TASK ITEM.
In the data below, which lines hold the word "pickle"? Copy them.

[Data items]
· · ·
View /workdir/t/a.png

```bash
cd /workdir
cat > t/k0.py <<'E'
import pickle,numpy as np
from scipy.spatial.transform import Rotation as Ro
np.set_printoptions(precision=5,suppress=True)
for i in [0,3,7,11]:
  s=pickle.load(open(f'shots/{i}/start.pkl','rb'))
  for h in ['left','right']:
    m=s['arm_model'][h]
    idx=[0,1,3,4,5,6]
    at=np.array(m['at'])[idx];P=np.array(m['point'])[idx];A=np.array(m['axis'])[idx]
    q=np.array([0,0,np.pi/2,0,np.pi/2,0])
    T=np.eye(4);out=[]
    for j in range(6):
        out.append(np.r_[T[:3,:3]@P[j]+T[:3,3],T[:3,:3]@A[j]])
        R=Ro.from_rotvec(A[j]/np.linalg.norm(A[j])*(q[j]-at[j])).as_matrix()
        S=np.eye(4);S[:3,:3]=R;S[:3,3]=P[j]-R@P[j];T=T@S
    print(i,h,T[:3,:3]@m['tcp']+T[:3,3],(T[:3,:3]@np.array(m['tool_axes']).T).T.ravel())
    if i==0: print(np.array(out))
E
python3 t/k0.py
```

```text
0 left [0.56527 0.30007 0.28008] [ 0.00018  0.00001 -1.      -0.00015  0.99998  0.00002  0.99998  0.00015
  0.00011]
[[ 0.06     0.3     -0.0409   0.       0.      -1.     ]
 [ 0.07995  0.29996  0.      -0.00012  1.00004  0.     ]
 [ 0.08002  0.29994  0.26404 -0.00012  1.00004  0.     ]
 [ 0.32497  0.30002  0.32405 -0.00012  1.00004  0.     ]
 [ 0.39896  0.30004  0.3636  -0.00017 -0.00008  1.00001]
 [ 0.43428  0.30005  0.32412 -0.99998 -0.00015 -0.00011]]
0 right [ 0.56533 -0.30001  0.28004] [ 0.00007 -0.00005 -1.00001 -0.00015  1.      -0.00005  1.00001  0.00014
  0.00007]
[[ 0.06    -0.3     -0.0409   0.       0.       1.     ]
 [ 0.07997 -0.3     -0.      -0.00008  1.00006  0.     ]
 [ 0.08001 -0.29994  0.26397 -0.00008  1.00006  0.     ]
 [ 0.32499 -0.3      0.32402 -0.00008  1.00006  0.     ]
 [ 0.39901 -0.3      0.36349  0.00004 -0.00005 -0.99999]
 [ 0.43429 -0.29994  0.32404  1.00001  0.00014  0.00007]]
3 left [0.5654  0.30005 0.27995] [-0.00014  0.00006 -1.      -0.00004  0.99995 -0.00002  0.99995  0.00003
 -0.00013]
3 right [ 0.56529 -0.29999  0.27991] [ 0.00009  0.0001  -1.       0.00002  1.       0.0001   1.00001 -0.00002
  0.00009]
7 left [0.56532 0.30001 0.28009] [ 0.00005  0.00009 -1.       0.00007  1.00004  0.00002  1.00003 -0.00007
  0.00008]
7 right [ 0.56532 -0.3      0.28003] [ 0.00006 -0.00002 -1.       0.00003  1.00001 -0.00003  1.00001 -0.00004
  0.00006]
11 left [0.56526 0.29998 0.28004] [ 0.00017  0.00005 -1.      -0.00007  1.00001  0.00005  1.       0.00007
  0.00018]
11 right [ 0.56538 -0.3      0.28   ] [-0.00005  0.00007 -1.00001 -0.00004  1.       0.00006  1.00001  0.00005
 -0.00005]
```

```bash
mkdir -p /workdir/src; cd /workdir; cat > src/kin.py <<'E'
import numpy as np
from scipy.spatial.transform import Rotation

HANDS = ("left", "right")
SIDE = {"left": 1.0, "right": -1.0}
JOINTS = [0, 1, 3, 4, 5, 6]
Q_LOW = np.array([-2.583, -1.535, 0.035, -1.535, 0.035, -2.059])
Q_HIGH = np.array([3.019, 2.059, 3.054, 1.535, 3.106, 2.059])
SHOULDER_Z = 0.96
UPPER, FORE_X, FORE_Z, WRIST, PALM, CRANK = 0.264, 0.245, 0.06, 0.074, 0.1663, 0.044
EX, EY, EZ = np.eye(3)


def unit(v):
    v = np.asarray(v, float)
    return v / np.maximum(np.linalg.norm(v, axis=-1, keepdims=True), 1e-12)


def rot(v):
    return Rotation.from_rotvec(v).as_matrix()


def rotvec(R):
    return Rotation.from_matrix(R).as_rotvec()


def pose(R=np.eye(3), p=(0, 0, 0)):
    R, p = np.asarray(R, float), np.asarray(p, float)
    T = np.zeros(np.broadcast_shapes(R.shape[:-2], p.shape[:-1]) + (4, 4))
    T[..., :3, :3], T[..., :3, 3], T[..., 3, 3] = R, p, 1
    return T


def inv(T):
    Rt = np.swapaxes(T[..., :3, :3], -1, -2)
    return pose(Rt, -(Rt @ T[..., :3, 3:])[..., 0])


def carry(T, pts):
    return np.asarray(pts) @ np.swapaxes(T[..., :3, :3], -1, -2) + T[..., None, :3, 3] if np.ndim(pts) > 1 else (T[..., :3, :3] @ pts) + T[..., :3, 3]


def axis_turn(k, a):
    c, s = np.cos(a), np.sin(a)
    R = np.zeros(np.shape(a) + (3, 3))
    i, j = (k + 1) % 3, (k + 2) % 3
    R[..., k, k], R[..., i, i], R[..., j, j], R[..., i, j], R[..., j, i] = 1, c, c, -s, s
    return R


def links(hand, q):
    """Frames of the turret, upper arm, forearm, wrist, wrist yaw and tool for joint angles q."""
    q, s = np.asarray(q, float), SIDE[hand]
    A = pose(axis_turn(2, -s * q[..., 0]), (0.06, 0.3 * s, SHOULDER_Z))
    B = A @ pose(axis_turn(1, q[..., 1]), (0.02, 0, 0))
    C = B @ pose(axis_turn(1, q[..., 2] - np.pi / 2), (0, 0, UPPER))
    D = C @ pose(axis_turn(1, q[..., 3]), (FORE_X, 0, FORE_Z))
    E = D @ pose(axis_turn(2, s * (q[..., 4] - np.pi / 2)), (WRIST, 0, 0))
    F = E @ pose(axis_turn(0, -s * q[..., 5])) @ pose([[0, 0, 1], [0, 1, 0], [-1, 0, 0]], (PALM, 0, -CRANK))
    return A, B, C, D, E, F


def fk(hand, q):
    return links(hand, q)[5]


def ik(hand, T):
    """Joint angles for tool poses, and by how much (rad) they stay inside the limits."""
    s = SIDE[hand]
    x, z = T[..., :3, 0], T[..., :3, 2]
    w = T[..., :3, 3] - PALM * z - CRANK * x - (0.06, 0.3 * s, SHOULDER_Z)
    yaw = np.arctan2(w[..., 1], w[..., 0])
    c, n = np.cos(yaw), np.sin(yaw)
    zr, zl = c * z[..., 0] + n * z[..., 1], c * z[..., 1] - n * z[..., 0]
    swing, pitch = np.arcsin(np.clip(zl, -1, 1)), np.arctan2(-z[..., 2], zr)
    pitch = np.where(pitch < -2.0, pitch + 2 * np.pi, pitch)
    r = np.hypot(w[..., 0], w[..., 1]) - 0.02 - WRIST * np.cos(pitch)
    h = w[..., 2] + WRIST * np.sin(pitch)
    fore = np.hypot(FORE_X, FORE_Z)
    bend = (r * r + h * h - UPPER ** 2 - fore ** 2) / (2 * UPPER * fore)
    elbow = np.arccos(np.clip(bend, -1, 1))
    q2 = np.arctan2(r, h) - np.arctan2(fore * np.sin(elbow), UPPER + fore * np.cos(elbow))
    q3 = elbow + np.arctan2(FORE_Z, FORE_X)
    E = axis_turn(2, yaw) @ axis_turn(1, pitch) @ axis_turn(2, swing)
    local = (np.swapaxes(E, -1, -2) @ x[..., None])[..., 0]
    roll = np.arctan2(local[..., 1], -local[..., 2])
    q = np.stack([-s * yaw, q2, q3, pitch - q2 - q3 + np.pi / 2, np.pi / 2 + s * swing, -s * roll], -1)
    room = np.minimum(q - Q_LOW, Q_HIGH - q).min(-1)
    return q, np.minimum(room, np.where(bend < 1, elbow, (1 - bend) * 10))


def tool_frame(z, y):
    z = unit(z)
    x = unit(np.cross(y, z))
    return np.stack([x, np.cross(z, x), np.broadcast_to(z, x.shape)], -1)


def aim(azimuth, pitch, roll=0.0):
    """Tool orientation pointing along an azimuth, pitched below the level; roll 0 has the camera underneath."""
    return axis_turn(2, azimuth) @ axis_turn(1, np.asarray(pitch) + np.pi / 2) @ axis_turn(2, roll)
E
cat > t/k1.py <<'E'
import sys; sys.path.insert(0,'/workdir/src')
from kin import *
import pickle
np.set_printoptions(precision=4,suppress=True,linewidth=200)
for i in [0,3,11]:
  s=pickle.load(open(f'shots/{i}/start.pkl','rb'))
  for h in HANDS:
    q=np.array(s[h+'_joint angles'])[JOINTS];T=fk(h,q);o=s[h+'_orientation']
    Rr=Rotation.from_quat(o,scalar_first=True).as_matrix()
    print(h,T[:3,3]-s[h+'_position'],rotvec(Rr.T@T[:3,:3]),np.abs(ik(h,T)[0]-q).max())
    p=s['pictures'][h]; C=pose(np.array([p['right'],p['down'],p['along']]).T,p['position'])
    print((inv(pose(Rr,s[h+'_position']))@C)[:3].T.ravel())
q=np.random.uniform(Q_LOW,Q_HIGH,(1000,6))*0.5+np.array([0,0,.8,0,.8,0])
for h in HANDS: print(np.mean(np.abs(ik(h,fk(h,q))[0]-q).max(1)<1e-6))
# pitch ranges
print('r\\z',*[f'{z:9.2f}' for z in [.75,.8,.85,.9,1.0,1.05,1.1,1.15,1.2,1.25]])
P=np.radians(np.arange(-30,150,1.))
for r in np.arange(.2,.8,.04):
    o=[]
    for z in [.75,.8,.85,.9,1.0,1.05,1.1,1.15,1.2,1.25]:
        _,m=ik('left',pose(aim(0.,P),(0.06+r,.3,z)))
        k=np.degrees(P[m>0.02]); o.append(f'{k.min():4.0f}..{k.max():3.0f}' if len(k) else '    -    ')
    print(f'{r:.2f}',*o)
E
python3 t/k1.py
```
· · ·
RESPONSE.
import pickle,numpy as np
  s=pickle.load(open(f'shots/{i}/start.pkl','rb'))
import pickle
  s=pickle.load(open(f'shots/{i}/start.pkl','rb'))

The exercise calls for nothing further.